Going beyond this move, I read an article in today’s edition of the Los Angeles Times (April 13, 2012) about Pinterest (http://www.latimes.com/business/la-fi-pinterest-20120413,0,6102779.story) and the momentum popularity it is gaining.  This seems like another defensive target for Facebook based on the user interface and concept behind creating groups of people that post collections of “things” that they like.  The “things” range from products to recipes.  Here’s another example of a service that doesn’t appear to have any revenue, but a big burn rate.  Not that this is a bad model for its creators because it’s clear that if the exit strategy is to sell the service and site to a larger company, this is a successful business model.
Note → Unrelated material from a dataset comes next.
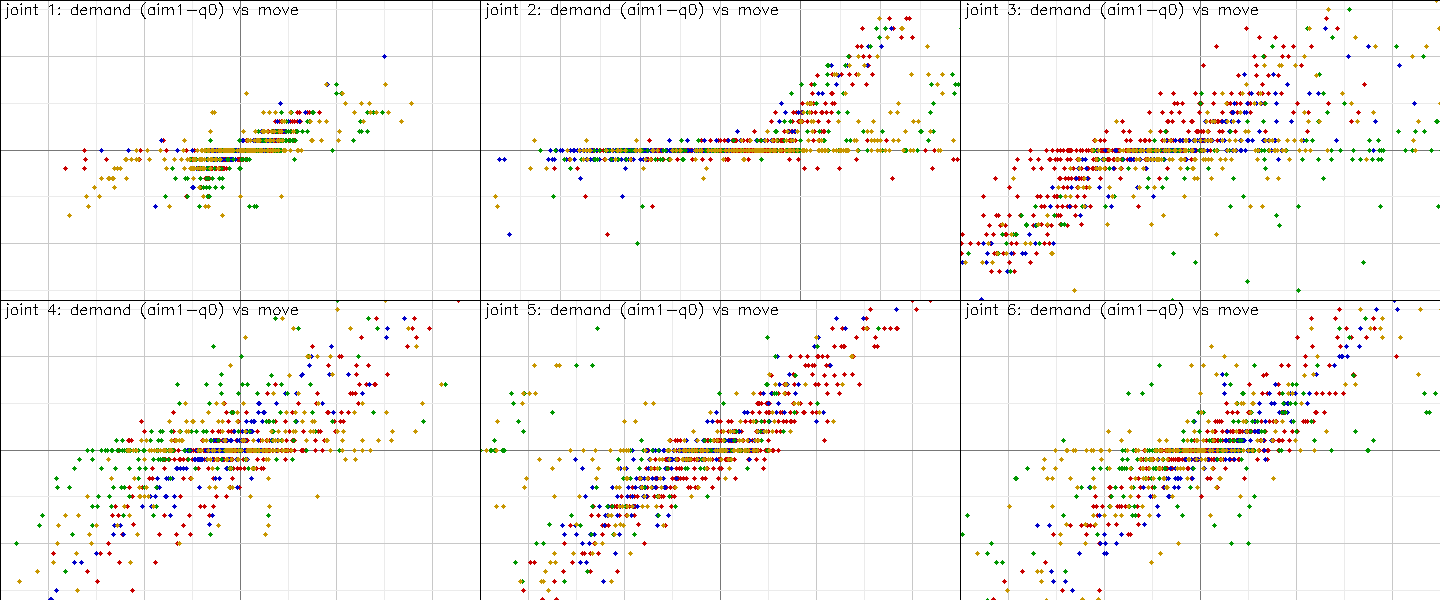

But the question is really, “Is the model a successful and sustainable business model that actually creates a regular revenue stream?”  Does it create commerce?  Or does that even matter anymore?  We exist in an economy that produces nothing tangible any longer, except for automobiles and a few other tchatchkes (http://www.dailywritingtips.com/the-yiddish-handbook-40-words-you-should-know/).  If we produce chatter, dialogue, social interaction and communications, does this really substitute for real business where money is exchanged for services?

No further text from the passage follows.